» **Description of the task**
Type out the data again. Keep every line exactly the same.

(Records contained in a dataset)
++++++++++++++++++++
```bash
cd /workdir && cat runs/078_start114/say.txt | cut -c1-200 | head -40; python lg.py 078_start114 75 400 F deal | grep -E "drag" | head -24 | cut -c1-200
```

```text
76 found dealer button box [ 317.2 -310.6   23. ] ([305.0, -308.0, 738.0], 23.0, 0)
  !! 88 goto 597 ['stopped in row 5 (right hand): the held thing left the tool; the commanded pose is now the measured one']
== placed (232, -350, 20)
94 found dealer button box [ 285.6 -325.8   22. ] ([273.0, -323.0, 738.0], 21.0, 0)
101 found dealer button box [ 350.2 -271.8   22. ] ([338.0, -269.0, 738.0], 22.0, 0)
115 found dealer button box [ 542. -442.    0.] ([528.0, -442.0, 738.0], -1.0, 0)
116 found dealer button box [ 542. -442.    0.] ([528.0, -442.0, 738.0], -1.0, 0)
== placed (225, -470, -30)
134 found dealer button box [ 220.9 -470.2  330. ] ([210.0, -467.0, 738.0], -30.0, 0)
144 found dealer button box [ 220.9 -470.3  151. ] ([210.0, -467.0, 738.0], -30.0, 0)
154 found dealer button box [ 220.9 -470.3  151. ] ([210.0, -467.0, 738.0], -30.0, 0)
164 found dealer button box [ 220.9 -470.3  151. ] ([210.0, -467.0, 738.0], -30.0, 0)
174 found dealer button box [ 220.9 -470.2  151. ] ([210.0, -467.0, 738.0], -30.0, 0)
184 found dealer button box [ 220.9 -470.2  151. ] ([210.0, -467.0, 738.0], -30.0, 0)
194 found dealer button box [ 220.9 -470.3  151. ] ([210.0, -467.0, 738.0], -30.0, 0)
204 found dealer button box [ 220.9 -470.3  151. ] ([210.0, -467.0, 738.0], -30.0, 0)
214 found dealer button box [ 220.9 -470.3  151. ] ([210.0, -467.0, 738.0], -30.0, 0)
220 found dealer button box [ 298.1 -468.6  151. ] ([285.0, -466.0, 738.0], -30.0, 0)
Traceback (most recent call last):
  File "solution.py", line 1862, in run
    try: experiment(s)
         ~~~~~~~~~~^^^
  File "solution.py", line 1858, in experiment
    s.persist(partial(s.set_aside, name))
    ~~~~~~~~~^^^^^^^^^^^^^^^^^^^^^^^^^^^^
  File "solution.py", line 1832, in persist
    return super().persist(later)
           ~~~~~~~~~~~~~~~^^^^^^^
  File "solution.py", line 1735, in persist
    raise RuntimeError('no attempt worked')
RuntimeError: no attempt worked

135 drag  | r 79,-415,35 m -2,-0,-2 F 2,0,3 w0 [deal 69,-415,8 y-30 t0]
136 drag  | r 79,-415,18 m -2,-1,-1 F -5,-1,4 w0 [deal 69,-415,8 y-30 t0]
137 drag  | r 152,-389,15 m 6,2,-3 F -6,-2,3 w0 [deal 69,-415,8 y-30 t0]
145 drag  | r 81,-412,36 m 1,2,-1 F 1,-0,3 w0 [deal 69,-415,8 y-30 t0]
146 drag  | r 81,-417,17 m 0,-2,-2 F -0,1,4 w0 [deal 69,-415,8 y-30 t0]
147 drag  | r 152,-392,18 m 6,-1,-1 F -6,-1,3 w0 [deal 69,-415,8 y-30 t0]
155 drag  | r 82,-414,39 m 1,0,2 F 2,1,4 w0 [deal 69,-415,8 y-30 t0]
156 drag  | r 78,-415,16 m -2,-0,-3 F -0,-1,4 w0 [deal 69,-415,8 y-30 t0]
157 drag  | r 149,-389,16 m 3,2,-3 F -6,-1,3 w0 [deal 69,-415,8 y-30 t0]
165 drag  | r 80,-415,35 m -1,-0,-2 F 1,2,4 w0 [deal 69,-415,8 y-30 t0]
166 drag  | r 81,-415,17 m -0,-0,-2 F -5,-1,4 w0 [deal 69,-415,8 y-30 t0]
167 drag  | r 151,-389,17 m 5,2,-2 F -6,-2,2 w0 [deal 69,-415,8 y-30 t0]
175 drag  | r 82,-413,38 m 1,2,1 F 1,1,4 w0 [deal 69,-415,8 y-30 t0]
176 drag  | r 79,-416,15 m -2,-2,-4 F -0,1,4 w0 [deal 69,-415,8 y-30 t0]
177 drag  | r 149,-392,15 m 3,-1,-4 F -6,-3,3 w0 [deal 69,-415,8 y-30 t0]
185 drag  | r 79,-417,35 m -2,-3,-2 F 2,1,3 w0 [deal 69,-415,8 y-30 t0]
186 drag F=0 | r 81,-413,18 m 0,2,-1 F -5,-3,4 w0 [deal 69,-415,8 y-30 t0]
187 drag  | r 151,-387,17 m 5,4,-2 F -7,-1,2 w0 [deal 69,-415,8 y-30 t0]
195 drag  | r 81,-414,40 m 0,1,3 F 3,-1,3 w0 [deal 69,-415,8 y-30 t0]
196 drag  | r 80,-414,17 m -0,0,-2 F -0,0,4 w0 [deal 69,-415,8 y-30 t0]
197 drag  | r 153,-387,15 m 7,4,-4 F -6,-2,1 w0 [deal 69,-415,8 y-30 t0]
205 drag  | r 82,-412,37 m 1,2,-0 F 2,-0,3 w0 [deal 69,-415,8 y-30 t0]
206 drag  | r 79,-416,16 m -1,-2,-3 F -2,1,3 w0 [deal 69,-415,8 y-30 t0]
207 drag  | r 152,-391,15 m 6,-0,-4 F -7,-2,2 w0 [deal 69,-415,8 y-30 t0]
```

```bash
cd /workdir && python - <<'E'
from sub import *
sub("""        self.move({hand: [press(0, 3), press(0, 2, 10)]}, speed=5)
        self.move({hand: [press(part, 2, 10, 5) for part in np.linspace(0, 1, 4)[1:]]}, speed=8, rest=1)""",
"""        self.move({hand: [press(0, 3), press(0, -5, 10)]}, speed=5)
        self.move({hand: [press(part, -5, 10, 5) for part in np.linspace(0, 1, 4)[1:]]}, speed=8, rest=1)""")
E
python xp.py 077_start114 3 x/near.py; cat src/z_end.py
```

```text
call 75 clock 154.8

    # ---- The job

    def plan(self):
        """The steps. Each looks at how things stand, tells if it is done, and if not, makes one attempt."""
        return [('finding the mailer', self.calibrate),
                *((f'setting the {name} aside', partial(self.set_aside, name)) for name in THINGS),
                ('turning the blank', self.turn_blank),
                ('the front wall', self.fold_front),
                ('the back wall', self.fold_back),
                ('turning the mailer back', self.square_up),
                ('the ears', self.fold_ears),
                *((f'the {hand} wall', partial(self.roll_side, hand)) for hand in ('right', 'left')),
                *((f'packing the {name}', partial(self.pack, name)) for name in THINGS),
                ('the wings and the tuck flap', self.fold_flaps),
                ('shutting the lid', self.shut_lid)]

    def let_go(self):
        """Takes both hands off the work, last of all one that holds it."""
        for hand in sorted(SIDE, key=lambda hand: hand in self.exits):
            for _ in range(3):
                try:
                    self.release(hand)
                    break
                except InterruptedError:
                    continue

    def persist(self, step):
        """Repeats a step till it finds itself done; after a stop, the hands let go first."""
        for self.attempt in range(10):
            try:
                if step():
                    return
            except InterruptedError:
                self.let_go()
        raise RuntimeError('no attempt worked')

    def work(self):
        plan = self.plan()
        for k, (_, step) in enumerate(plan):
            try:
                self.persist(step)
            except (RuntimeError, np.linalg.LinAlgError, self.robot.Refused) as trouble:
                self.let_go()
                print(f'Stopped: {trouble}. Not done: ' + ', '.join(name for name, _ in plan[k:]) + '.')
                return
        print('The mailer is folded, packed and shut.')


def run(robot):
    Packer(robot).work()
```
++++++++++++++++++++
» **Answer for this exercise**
```bash
cd /workdir && cat runs/078_start114/say.txt | cut -c1-200 | head -40; python lg.py 078_start114 75 400 F deal | grep -E "drag" | head -24 | cut -c1-200
```

```text
76 found dealer button box [ 317.2 -310.6   23. ] ([305.0, -308.0, 738.0], 23.0, 0)
  !! 88 goto 597 ['stopped in row 5 (right hand): the held thing left the tool; the commanded pose is now the measured one']
== placed (232, -350, 20)
94 found dealer button box [ 285.6 -325.8   22. ] ([273.0, -323.0, 738.0], 21.0, 0)
101 found dealer button box [ 350.2 -271.8   22. ] ([338.0, -269.0, 738.0], 22.0, 0)
115 found dealer button box [ 542. -442.    0.] ([528.0, -442.0, 738.0], -1.0, 0)
116 found dealer button box [ 542. -442.    0.] ([528.0, -442.0, 738.0], -1.0, 0)
== placed (225, -470, -30)
134 found dealer button box [ 220.9 -470.2  330. ] ([210.0, -467.0, 738.0], -30.0, 0)
144 found dealer button box [ 220.9 -470.3  151. ] ([210.0, -467.0, 738.0], -30.0, 0)
154 found dealer button box [ 220.9 -470.3  151. ] ([210.0, -467.0, 738.0], -30.0, 0)
164 found dealer button box [ 220.9 -470.3  151. ] ([210.0, -467.0, 738.0], -30.0, 0)
174 found dealer button box [ 220.9 -470.2  151. ] ([210.0, -467.0, 738.0], -30.0, 0)
184 found dealer button box [ 220.9 -470.2  151. ] ([210.0, -467.0, 738.0], -30.0, 0)
194 found dealer button box [ 220.9 -470.3  151. ] ([210.0, -467.0, 738.0], -30.0, 0)
204 found dealer button box [ 220.9 -470.3  151. ] ([210.0, -467.0, 738.0], -30.0, 0)
214 found dealer button box [ 220.9 -470.3  151. ] ([210.0, -467.0, 738.0], -30.0, 0)
220 found dealer button box [ 298.1 -468.6  151. ] ([285.0, -466.0, 738.0], -30.0, 0)
Traceback (most recent call last):
  File "solution.py", line 1862, in run
    try: experiment(s)
         ~~~~~~~~~~^^^
  File "solution.py", line 1858, in experiment
    s.persist(partial(s.set_aside, name))
    ~~~~~~~~~^^^^^^^^^^^^^^^^^^^^^^^^^^^^
  File "solution.py", line 1832, in persist
    return super().persist(later)
           ~~~~~~~~~~~~~~~^^^^^^^
  File "solution.py", line 1735, in persist
    raise RuntimeError('no attempt worked')
RuntimeError: no attempt worked

135 drag  | r 79,-415,35 m -2,-0,-2 F 2,0,3 w0 [deal 69,-415,8 y-30 t0]
136 drag  | r 79,-415,18 m -2,-1,-1 F -5,-1,4 w0 [deal 69,-415,8 y-30 t0]
137 drag  | r 152,-389,15 m 6,2,-3 F -6,-2,3 w0 [deal 69,-415,8 y-30 t0]
145 drag  | r 81,-412,36 m 1,2,-1 F 1,-0,3 w0 [deal 69,-415,8 y-30 t0]
146 drag  | r 81,-417,17 m 0,-2,-2 F -0,1,4 w0 [deal 69,-415,8 y-30 t0]
147 drag  | r 152,-392,18 m 6,-1,-1 F -6,-1,3 w0 [deal 69,-415,8 y-30 t0]
155 drag  | r 82,-414,39 m 1,0,2 F 2,1,4 w0 [deal 69,-415,8 y-30 t0]
156 drag  | r 78,-415,16 m -2,-0,-3 F -0,-1,4 w0 [deal 69,-415,8 y-30 t0]
157 drag  | r 149,-389,16 m 3,2,-3 F -6,-1,3 w0 [deal 69,-415,8 y-30 t0]
165 drag  | r 80,-415,35 m -1,-0,-2 F 1,2,4 w0 [deal 69,-415,8 y-30 t0]
166 drag  | r 81,-415,17 m -0,-0,-2 F -5,-1,4 w0 [deal 69,-415,8 y-30 t0]
167 drag  | r 151,-389,17 m 5,2,-2 F -6,-2,2 w0 [deal 69,-415,8 y-30 t0]
175 drag  | r 82,-413,38 m 1,2,1 F 1,1,4 w0 [deal 69,-415,8 y-30 t0]
176 drag  | r 79,-416,15 m -2,-2,-4 F -0,1,4 w0 [deal 69,-415,8 y-30 t0]
177 drag  | r 149,-392,15 m 3,-1,-4 F -6,-3,3 w0 [deal 69,-415,8 y-30 t0]
185 drag  | r 79,-417,35 m -2,-3,-2 F 2,1,3 w0 [deal 69,-415,8 y-30 t0]
186 drag F=0 | r 81,-413,18 m 0,2,-1 F -5,-3,4 w0 [deal 69,-415,8 y-30 t0]
187 drag  | r 151,-387,17 m 5,4,-2 F -7,-1,2 w0 [deal 69,-415,8 y-30 t0]
195 drag  | r 81,-414,40 m 0,1,3 F 3,-1,3 w0 [deal 69,-415,8 y-30 t0]
196 drag  | r 80,-414,17 m -0,0,-2 F -0,0,4 w0 [deal 69,-415,8 y-30 t0]
197 drag  | r 153,-387,15 m 7,4,-4 F -6,-2,1 w0 [deal 69,-415,8 y-30 t0]
205 drag  | r 82,-412,37 m 1,2,-0 F 2,-0,3 w0 [deal 69,-415,8 y-30 t0]
206 drag  | r 79,-416,16 m -1,-2,-3 F -2,1,3 w0 [deal 69,-415,8 y-30 t0]
207 drag  | r 152,-391,15 m 6,-0,-4 F -7,-2,2 w0 [deal 69,-415,8 y-30 t0]
```

```bash
cd /workdir && python - <<'E'
from sub import *
sub("""        self.move({hand: [press(0, 3), press(0, 2, 10)]}, speed=5)
        self.move({hand: [press(part, 2, 10, 5) for part in np.linspace(0, 1, 4)[1:]]}, speed=8, rest=1)""",
"""        self.move({hand: [press(0, 3), press(0, -5, 10)]}, speed=5)
        self.move({hand: [press(part, -5, 10, 5) for part in np.linspace(0, 1, 4)[1:]]}, speed=8, rest=1)""")
E
python xp.py 077_start114 3 x/near.py; cat src/z_end.py
```

```text
call 75 clock 154.8

    # ---- The job

    def plan(self):
        """The steps. Each looks at how things stand, tells if it is done, and if not, makes one attempt."""
        return [('finding the mailer', self.calibrate),
                *((f'setting the {name} aside', partial(self.set_aside, name)) for name in THINGS),
                ('turning the blank', self.turn_blank),
                ('the front wall', self.fold_front),
                ('the back wall', self.fold_back),
                ('turning the mailer back', self.square_up),
                ('the ears', self.fold_ears),
                *((f'the {hand} wall', partial(self.roll_side, hand)) for hand in ('right', 'left')),
                *((f'packing the {name}', partial(self.pack, name)) for name in THINGS),
                ('the wings and the tuck flap', self.fold_flaps),
                ('shutting the lid', self.shut_lid)]

    def let_go(self):
        """Takes both hands off the work, last of all one that holds it."""
        for hand in sorted(SIDE, key=lambda hand: hand in self.exits):
            for _ in range(3):
                try:
                    self.release(hand)
                    break
                except InterruptedError:
                    continue

    def persist(self, step):
        """Repeats a step till it finds itself done; after a stop, the hands let go first."""
        for self.attempt in range(10):
            try:
                if step():
                    return
            except InterruptedError:
                self.let_go()
        raise RuntimeError('no attempt worked')

    def work(self):
        plan = self.plan()
        for k, (_, step) in enumerate(plan):
            try:
                self.persist(step)
            except (RuntimeError, np.linalg.LinAlgError, self.robot.Refused) as trouble:
                self.let_go()
                print(f'Stopped: {trouble}. Not done: ' + ', '.join(name for name, _ in plan[k:]) + '.')
                return
        print('The mailer is folded, packed and shut.')


def run(robot):
    Packer(robot).work()
```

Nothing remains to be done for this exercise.